続いて設定ファイルを作成する。名前はなんでも良い。
touch ~/.cloudflared/config_ubuntu_foo.yml
設定ファイルを手動編集する。
ubuntu-foo.mydomain.xyz
への通信は http://127.0.0.1:8000 につながる。
tunnel: xxxxxxxx-xxxx-xxxx-xxxx-xxxxxxxxxxxx
credentials-file: /home/ユーザ名/.cloudflared/xxxxxxxx-xxxx-xxxx-xxxx-xxxxxxxxxxxx.json
ingress:
- hostname: ubuntu-foo.mydomain.xyz
service: http://127.0.0.1:8000
- hostname: bar.mydomain.xyz
service: http://127.0.0.1:8001
- service: http_status:404
warp-routing:
enabled: true
複数のルーティングを割り当てる場合、ubuntu-foo.mydomain.xyz
と ubuntu-bar.mydomain.xyz
を割り当てる場合には以下のようにすることができる。
tunnel: xxxxxxxx-xxxx-xxxx-xxxx-xxxxxxxxxxxx
credentials-file: /home/ユーザ名/.cloudflared/xxxxxxxx-xxxx-xxxx-xxxx-xxxxxxxxxxxx.json
ingress:
- hostname: ubuntu-foo.mydomain.xyz
service: http://127.0.0.1:8000
- hostname: ubuntu-bar.mydomain.xyz
service: http://127.0.0.1:8001
- service: http_status:404
warp-routing:
enabled: true
CNAMEを設定する
このままではDNSレコードがないため Cloudflare にCNAMEを登録する必要がある。
以下のコマンドで ubuntu-foo
に向いた mydomain.xyz
のサブドメインを Cloudflare に登録できる。
cloudflared tunnel route dns xxxxxxxx-xxxx-xxxx-xxxx-xxxxxxxxxxxx ubuntu-foo.mydomain.xyz
Cloudflare 管理画面で DNS Record から mydomain.xyz
を開き CNAME (サブドメイン)が登録されていればOK。画像では chatbot-ui-rag
と言う名前で登録した。

アクセスする
以下を有効化する。
cloudflared tunnel run ubuntu-foo
これで https://ubuntu-foo.mydomain.xyz にアクセスできるようになる。ただし、リクエストはまだ通らない。

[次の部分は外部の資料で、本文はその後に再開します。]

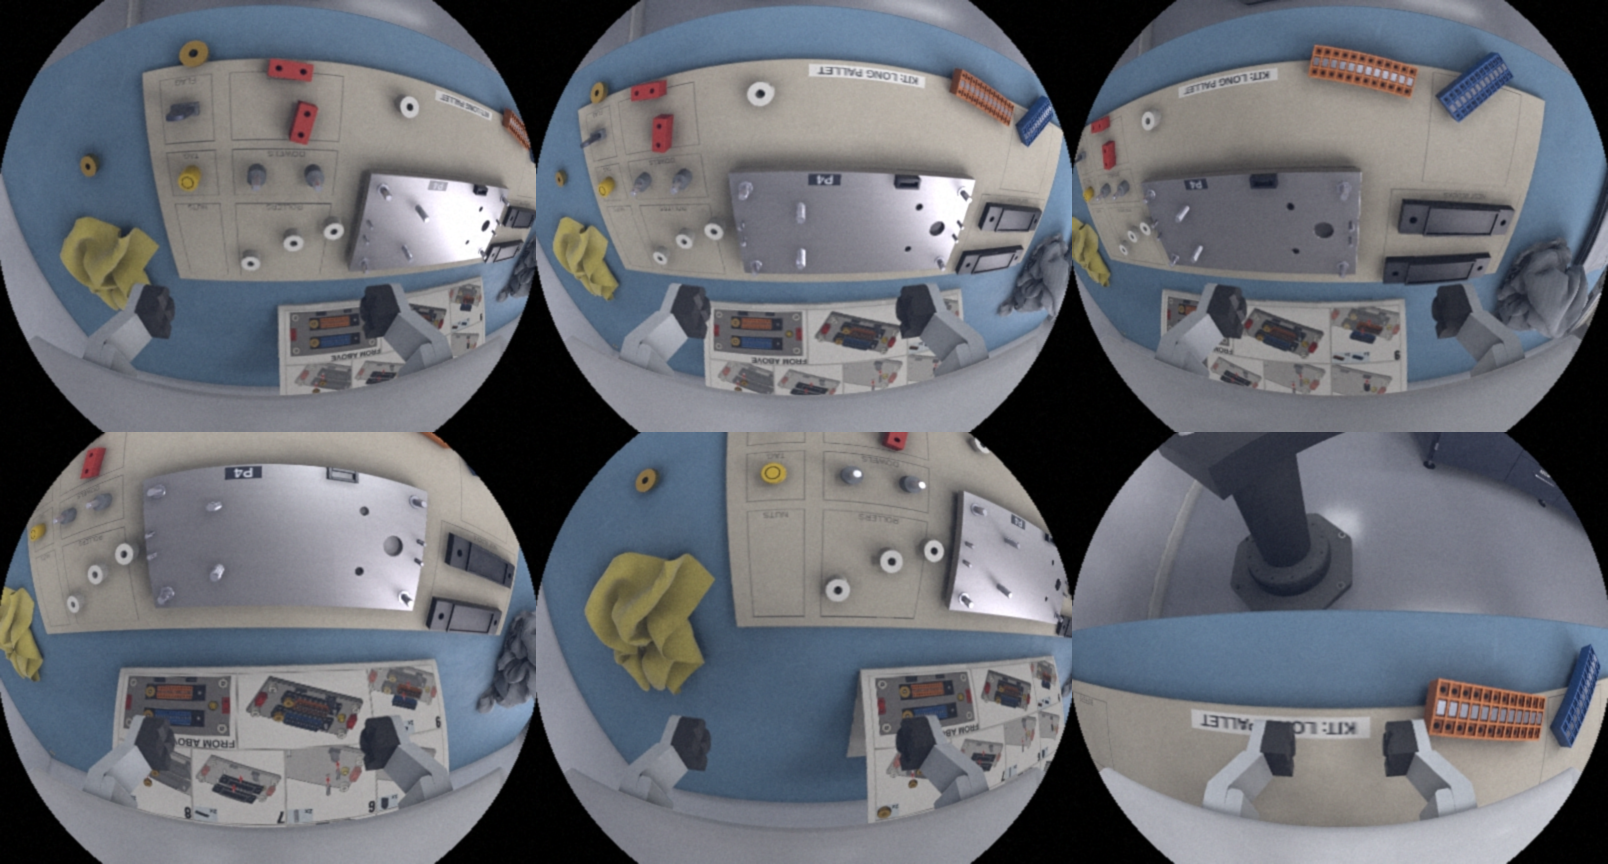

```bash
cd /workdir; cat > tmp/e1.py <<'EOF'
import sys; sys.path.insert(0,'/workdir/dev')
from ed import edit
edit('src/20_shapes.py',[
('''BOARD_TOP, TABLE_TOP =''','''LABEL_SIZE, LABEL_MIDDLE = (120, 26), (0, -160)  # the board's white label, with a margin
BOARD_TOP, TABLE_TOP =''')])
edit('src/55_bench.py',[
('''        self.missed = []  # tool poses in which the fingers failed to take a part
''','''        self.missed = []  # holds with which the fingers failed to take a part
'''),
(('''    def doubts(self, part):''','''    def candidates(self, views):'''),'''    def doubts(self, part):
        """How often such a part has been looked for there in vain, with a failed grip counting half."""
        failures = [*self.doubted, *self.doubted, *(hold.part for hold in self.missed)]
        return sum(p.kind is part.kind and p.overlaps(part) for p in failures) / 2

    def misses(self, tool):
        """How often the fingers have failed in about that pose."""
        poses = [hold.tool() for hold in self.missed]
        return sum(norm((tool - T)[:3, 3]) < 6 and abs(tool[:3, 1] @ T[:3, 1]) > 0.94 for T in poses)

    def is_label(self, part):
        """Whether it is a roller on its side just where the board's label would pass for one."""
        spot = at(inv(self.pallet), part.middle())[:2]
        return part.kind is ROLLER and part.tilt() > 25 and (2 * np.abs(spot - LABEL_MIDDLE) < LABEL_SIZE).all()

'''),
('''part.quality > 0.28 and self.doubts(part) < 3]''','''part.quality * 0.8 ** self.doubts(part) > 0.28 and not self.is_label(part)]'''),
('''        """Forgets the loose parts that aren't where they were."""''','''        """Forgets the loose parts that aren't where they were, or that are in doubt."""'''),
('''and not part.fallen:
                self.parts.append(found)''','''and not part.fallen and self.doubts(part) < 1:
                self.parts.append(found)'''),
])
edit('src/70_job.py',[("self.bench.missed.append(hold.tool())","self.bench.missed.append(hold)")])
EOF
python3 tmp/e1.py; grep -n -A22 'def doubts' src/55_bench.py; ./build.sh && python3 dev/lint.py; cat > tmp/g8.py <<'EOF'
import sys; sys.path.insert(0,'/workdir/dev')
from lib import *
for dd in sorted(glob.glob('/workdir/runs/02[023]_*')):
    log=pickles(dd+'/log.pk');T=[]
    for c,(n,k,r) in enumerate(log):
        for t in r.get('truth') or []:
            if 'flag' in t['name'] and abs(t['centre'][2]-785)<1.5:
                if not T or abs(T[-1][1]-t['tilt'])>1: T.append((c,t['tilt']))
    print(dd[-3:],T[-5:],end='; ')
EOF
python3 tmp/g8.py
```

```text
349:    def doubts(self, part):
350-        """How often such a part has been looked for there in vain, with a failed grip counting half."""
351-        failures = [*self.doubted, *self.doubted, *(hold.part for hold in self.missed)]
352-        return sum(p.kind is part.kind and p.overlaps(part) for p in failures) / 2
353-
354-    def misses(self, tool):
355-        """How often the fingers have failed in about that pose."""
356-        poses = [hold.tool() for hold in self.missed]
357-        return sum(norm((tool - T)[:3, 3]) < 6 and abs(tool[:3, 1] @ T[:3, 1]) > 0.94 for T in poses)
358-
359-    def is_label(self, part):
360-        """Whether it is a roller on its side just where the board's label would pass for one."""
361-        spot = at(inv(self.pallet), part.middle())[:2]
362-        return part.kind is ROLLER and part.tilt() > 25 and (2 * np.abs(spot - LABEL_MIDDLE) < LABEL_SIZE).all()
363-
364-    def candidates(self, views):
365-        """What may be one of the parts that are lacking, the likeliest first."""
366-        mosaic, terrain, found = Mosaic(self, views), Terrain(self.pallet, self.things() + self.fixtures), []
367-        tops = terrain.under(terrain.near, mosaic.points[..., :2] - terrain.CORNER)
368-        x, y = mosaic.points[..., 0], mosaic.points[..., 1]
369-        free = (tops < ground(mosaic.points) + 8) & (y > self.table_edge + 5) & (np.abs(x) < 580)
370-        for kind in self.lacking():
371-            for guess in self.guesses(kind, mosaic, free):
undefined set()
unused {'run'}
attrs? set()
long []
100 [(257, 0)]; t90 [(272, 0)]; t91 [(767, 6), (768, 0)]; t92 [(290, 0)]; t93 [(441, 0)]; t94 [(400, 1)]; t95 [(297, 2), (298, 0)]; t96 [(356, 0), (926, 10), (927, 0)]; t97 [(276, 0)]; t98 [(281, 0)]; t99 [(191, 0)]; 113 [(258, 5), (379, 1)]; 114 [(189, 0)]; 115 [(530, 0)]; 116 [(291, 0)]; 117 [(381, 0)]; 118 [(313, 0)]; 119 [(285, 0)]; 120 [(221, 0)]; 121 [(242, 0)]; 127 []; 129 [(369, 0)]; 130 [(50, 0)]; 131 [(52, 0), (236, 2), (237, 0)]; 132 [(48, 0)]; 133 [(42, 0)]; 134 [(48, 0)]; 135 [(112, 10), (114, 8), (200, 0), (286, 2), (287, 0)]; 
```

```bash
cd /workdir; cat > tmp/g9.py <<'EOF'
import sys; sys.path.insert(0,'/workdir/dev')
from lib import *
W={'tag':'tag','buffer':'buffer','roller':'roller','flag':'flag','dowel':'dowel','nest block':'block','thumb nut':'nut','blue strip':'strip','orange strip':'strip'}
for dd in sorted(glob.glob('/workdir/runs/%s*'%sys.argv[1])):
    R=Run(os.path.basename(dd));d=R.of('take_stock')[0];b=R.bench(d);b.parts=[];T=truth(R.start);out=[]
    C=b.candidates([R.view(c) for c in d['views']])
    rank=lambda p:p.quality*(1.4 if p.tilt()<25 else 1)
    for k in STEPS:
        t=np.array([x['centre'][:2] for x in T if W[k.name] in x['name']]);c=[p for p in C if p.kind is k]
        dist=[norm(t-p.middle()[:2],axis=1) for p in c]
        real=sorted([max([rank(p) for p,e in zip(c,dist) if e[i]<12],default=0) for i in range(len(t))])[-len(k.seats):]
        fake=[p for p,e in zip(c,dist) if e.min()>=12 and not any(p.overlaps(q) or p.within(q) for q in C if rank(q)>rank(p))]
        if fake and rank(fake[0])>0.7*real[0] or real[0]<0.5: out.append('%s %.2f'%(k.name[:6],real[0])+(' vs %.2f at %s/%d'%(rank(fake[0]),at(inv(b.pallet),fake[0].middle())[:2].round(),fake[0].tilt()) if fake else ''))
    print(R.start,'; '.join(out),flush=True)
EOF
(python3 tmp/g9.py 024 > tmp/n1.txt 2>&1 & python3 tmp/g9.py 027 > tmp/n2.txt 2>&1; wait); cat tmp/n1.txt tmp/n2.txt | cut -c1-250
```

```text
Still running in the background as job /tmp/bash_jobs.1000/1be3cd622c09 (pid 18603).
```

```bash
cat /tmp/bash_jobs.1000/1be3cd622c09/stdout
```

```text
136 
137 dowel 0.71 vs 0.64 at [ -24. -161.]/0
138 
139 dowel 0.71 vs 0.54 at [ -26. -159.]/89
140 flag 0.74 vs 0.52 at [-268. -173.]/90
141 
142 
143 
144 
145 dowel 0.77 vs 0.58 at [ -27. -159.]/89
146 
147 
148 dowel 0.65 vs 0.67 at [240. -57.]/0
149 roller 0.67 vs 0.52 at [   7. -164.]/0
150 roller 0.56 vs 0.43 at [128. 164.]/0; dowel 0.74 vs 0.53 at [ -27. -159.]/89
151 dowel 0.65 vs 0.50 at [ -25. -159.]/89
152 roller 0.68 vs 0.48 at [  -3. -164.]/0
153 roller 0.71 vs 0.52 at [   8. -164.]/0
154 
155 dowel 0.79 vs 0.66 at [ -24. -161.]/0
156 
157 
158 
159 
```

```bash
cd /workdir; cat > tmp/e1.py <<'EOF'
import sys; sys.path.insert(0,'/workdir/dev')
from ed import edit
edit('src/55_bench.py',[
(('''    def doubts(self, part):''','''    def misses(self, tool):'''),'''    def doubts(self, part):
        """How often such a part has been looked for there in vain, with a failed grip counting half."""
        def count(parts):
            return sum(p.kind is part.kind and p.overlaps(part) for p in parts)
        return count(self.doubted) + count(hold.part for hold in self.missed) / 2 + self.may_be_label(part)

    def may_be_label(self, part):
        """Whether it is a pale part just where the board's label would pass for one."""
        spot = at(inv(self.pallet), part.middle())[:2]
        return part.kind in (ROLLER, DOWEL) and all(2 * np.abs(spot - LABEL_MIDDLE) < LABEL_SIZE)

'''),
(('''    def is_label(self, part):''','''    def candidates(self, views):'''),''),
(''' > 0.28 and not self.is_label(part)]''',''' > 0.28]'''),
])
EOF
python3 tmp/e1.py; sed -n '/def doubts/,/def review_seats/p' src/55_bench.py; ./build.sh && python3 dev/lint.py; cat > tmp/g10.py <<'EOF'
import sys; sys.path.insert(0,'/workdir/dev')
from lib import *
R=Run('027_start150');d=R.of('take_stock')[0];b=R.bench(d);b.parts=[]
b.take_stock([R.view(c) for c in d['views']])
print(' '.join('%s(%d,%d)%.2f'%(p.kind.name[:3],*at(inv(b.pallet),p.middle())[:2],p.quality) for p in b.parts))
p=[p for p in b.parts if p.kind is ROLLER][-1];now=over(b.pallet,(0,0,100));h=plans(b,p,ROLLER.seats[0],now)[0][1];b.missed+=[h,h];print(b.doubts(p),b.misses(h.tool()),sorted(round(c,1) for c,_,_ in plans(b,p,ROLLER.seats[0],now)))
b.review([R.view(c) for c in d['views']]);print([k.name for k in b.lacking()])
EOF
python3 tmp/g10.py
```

これは Zero Trust の Access が許可されていないため。なので管理画面を開いて Access を許可する。
Access の設定
Zero Trust > Access > Applications から Add Application を選択する。
Self-Hosted を選択する。
続いて次の画面でサブドメインに ubuntu-foo
, ドメインに自分のドメインを登録する。
他の項目はそのままで次へ。
次の画面で認証方法を設定する。この認証に合格したユーザーだけがローカルサーバへアクセスすることができる。今回は特定のメールアドレスだけを許可し、ワンタイムパスワードを送信することでアクセス権を付与する形にした。
他の設定はそのままでOK。最後まで登録を進める。
改めて https://ubuntu-foo.mydomain.xyz アクセスすると、メールアドレスで認証が通るようになり、アクセスできることが確認できる。
WIP: アクセスが通らないケースあり。調査中。

参考
arch
コマンドで取得できるARMアーキテクチャのバージョン名
-
aarch64
: ARMアーキテクチャバージョン8 / Raspberry Pi OS 64bit 版で採用 -
armhf
: ARMアーキテクチャバージョン7 / Raspberry Pi OS 32bit 版で採用 -
armv6
: ARMアーキテクチャバージョン6 / 初代 Raspberry Pi で採用(らしい) -
armv6l
: ARMアーキテクチャバージョン6のうちメモリフォーマットがリトルエンディアンのもの / Raspberry Pi Zero で実行できる Raspberry Pi OS 32bit 版で採用
64bit版になるのは aarch64 、それ以前は32bitである様子。
cloudflared
は armv7 以上を要求するため、 Raspberry Pi Zero では動作しない。